Fraîchement diplômé, Richeville, jeune homme timide et idéaliste embarque au nord de l’Alaska, sur un bateau. Objectif : retrouver la fameuse « baleine 52 », qui chante à une fréquence unique au monde. Mais l’équipage affrété par le sinistre Samaritano Institute a d’autres desseins.

Au menu : l’inquiétant Dr Alvarez, un hacker moscovite, une start-up californienne, une jolie libraire et des cétacés solitaires, mutants ou électroniques qui entraînent Richeville dans un tourbillon d’aventures extraordinaires.

 

Mon billet :

J’ai découvert l’écriture de Pierre Raufast avec  « La fractale des raviolis ». J’avais adoré son travail d’écriture que j’ai eu le plaisir de retrouver dans « la Baleine Thébaïde ».

Ce roman est pour moi l’équivalent d’un drame en quatre actes qui nous est proposé.

Le premier chapitre donne des informations et il faudra attendre pratiquement la fin pour vraiment comprendre la portée de cette première histoire.

Chaque partie débute par un poème de pètes très connus.

*René François Sully Prudhomme : La mère… ce qui nous renvoie à la famille.

Richelieu parle

*Théophile Gautier : le roi solitaire… cela rappelle le savant seul avec les recherches.

Eduardo parle

*Alfred de Musset : la nuit de décembre…  représente l’homme seul.

Dimitri parle

*Alphonse Lamartine : dernière solitude… on approche de la fin.

Récits à la troisième personne où l’on découvre de nouveaux personnages qui vont interagir avec les personnages déjà connus.

Ces poèmes ne sont pas choisis au hasard puisque le sujet du poème est en lien avec le thème abordé dans la partie concernée.

La solitude et ce qui en découle forment la trame de fond qui lie le personnage de Richeville à la Baleine Thébaïde, trouver son âme sœur, sa compagne, trouver sa place dans la société, trouver sa voie professionnelle. Richeville est conscient de sa nature profonde et il espère que ce voyage scientifique allait débloquer la situation.

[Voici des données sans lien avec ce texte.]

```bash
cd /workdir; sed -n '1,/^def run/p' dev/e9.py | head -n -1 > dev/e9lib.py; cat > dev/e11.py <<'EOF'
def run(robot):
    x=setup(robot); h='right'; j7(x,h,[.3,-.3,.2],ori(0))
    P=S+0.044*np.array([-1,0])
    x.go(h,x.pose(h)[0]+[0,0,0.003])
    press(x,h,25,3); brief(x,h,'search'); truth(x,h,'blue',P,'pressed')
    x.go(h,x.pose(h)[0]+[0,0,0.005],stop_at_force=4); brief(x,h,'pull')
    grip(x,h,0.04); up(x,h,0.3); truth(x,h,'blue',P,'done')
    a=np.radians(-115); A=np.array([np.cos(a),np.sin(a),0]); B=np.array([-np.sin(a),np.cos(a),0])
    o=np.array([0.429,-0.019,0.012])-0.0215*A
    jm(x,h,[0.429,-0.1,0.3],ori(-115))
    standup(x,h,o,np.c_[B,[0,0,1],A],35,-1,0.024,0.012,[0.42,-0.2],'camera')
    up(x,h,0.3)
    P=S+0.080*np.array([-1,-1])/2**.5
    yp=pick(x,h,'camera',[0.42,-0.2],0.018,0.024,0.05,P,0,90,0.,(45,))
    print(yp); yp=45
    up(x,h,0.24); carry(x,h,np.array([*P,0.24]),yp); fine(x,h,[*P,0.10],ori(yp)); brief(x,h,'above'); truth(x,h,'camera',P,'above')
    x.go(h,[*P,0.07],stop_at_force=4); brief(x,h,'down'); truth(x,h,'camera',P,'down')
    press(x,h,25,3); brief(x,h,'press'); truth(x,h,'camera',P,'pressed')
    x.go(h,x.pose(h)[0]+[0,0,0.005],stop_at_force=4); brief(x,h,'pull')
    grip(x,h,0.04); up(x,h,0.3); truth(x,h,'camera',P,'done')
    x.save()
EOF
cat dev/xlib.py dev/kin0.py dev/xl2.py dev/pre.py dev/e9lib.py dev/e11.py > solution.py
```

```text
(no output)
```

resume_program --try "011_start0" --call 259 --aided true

Richeville répond à une étrange annonce qui l’a attiré par son côté littéraire, c’est curieux pour un emploi « scientifique ».

Richeville est un idéaliste, un naïf qui se fait manipuler par un laboratoire. On va suivre son initiation et voir comment on l’a trompé sur l’objet réel de ce voyage. Trompé, trahi lui et ses convictions et ses idéaux. Il va avoir du mal à vivre avec ce secret et ce poids sur sa conscience.

Les quelques références à la Bible sont-ils là pour nous rappeler que l’enfer est pavé de bonnes intentions ? j’ai noté : Le bateau qui rappelle étrangement l’arche de Noé, La baleine et Jonas, Gabriel l’ange annonciateur etc…

On retrouve aussi des références aux deux précédents romans, ces petits clins d’œil m'ont fait sourire, cela fait penser à un private joke entre l’auteur et le lecteur.

On retrouve un peu cette impression d’histoires qui ressemblent à ces photos qu’on assemble pour créer un grand tableau… on dirait que plus on croit s’éloigner plus on revient sur l’histoire centrale.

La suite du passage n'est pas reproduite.